Reasons Why People Stop Swinging
Some couples participate in the lifestyle once or twice a year; others swing every weekend, without fail. We are all different in how often we enjoy the lifestyle, and in what capacity we enjoy it. Stopping or taking a break from swinging can come about for a variety of different reasons.
- Pregnancy- I’m sure there are women out there who do swing while pregnant, and if you choose to then that’s fine by me, but I’m pretty sure the majority of female swingers take a break whilst pregnant. Plus, pregnancy combined with morning sickness and psychological changes, there’s a good chance you might need to take it easy!
- Medical reasons- you need to look after number one! If you’re not well and suffering from either physical or mental health issues, then you may feel like taking a break from swinging. Your health and wellness may well affect your body image and self-esteem, and sometimes taking some time out is what’s needed to get you back on track.
- Rules– when you swing, you always need to play by the rules, yours, and your partners. When rules are broken, for whatever reason, its advisable to stop swinging for a while whilst trust is reestablished. If boundaries that you have set out are crossed, then taking time away from the scene is vital to discuss how and if, you want to move forward.

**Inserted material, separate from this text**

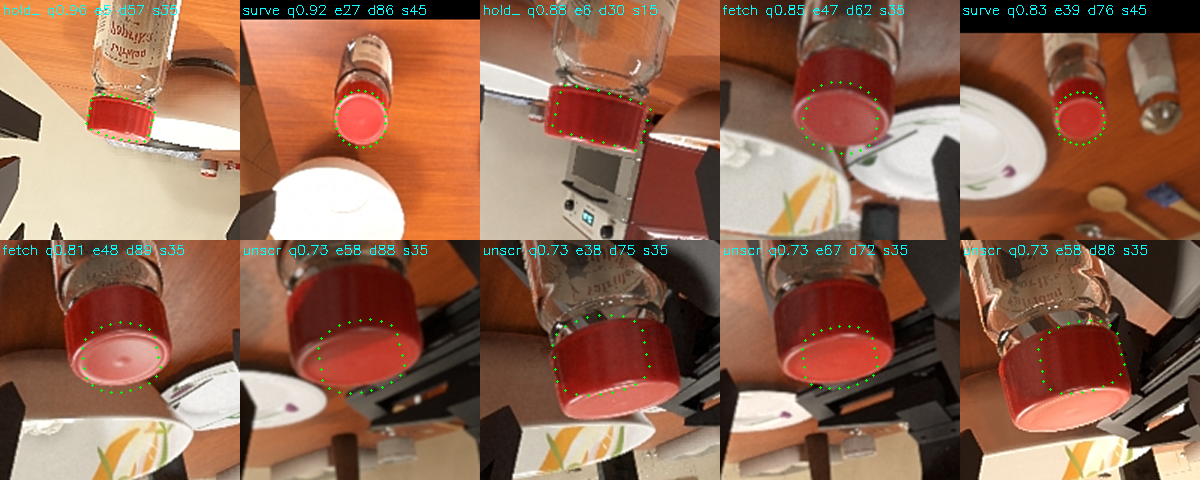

- Life changes- work commitments, family life, financial constraints, these are all important factors in our lives that require our time and attention. Career changes and trying to balance family life is hard enough without adding swinging into the mix. You don’t have to put swinging on hold permanently, but maybe put it on a back burner until you feel able to give it the time it deserves. It can be expensive too, especially if you pay for a hotel, club tickets and transport; you can soon spend a few £100s on one night. If you don’t have that expendable cash, or you need it for other things, then it may be advisable to give swinging a miss whilst you get your finances on track.
- Lack of availability- it can be very frustrating when your working all the time and feel you are missing out on all the swinger parties due to work responsibilities. I used to work pretty much every weekend, and getting a Saturday night off was difficult. Sometimes I felt reluctant to sign up to swinger sites and chat to couples as I knew that meeting them and making plans around my work schedule was tricky. It was easier to attend swinger parties on a less frequent basis but set aside dedicated time for them.
- Suppose you have been swinging too much! Sometimes swingers suffer from burn out. Going to clubs every weekend, parties and events, meeting new couples, having sex and chatting on what’s app groups can become exhausting. If you are continuously seeking out new couples, going to swinger clubs and talking 24/7 about sex, then chances are the magic is going to be lost. Make time for you and your partner, go somewhere, just the two of you. Spend time reconnecting and enjoying other pursuits. Swinging is great fun, but not the only fun you can have together.
- Bad swinger experiences- there have been times in the past I’ve been put off swinging by the behaviour of others in the lifestyle. Bad swinger dates, flakey swingers, couples with too much drama, sadly you will experience some negativity at some point. Not everyone is a conscientious swinger couple. Don’t let them put you off though, most swingers are great!
- Mental health– Sometimes, you’re just not feeling it. Perhaps whatever is effecting you has nothing to do with swinging and intimacy, or maybe it does. Whatever is causing you to feel not your best self needs addressing and taking some time away from swinging (which can be very intimate and emotional at times) is a good idea whilst you reconnect with yourself. I’d much rather swing when im feeling 100% myself and not running on 75% me.